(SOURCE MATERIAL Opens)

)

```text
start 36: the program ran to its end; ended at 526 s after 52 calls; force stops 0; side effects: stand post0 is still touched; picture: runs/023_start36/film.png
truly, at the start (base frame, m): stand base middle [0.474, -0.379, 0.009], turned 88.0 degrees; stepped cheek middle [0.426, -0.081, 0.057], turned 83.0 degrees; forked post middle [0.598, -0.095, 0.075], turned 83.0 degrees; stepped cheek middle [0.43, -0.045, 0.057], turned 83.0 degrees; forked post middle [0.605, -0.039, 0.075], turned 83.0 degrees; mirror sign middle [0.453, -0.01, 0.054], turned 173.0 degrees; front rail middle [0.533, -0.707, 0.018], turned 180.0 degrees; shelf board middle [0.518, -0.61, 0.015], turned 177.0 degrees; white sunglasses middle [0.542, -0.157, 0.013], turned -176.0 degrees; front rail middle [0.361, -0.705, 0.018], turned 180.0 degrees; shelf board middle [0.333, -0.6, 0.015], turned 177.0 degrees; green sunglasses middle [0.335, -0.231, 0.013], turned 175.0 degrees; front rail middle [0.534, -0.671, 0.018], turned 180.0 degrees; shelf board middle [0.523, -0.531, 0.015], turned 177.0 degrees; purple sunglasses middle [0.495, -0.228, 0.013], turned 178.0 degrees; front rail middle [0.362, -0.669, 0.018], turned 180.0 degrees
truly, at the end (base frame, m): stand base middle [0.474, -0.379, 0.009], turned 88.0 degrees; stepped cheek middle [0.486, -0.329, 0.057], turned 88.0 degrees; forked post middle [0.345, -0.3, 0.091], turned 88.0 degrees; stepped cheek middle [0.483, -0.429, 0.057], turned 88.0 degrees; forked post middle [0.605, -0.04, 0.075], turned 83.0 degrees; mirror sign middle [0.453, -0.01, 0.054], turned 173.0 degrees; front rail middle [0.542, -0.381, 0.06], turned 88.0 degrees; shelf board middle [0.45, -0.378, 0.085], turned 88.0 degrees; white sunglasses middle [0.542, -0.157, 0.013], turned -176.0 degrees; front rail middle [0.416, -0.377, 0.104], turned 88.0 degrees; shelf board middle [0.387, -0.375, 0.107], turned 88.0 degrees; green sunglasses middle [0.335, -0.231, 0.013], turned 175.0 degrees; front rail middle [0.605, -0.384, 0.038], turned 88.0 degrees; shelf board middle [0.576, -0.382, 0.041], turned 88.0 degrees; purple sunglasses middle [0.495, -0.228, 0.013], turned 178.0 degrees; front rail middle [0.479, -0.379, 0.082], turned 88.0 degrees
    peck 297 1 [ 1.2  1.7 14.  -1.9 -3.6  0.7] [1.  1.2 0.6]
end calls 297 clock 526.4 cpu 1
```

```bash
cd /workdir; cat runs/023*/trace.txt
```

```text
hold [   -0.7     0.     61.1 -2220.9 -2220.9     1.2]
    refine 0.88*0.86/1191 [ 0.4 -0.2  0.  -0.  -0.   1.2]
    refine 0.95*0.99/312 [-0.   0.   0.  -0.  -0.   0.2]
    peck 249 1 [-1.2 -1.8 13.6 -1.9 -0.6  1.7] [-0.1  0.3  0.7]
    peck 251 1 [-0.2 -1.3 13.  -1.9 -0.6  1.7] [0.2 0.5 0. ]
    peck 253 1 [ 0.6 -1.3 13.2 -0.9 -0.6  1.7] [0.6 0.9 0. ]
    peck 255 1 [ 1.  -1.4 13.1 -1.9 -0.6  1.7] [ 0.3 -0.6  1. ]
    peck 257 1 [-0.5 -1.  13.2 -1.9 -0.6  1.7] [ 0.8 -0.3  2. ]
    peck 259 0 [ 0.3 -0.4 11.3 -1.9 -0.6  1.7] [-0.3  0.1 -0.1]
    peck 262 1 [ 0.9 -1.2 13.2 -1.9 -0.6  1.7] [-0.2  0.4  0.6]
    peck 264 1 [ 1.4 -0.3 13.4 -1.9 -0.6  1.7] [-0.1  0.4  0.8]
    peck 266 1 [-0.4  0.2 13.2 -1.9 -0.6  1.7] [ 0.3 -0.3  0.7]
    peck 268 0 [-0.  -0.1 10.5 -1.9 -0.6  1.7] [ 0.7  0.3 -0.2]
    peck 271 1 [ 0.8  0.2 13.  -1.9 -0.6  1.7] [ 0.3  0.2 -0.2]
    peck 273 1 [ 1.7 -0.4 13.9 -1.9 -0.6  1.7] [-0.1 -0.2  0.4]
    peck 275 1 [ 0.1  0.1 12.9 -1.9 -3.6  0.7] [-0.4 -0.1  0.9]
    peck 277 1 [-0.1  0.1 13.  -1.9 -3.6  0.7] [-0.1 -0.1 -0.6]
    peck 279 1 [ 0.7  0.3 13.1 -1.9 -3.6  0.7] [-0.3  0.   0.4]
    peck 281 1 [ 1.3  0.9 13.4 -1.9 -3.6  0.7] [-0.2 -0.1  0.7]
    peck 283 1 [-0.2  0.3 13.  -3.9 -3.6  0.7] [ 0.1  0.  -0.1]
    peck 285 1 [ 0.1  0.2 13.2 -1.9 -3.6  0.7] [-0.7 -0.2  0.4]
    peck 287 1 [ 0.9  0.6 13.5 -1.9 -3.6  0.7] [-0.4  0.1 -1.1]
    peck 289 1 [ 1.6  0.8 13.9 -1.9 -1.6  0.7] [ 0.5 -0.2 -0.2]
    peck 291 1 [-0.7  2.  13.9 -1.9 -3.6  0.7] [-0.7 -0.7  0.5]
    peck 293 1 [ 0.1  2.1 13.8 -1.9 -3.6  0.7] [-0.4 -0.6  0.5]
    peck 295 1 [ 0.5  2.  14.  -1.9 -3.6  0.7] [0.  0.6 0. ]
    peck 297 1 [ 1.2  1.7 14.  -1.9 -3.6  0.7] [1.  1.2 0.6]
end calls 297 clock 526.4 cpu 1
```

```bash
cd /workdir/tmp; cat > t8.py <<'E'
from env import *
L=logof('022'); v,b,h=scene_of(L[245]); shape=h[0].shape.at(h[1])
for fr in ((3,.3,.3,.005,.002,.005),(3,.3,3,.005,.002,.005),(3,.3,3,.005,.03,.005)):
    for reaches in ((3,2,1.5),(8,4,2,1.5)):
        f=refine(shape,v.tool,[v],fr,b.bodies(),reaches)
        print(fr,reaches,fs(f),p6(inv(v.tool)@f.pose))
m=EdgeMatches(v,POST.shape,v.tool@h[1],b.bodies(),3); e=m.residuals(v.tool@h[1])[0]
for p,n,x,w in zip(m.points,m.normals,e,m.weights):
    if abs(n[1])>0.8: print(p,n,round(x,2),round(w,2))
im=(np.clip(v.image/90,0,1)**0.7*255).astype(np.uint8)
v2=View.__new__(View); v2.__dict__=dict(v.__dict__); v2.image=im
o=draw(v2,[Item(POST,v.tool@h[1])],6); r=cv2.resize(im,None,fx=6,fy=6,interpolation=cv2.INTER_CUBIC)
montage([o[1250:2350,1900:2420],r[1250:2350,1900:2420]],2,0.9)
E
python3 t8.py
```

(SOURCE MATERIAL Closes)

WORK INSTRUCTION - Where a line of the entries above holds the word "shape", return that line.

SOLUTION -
L=logof('022'); v,b,h=scene_of(L[245]); shape=h[0].shape.at(h[1])
        f=refine(shape,v.tool,[v],fr,b.bodies(),reaches)
m=EdgeMatches(v,POST.shape,v.tool@h[1],b.bodies(),3); e=m.residuals(v.tool@h[1])[0]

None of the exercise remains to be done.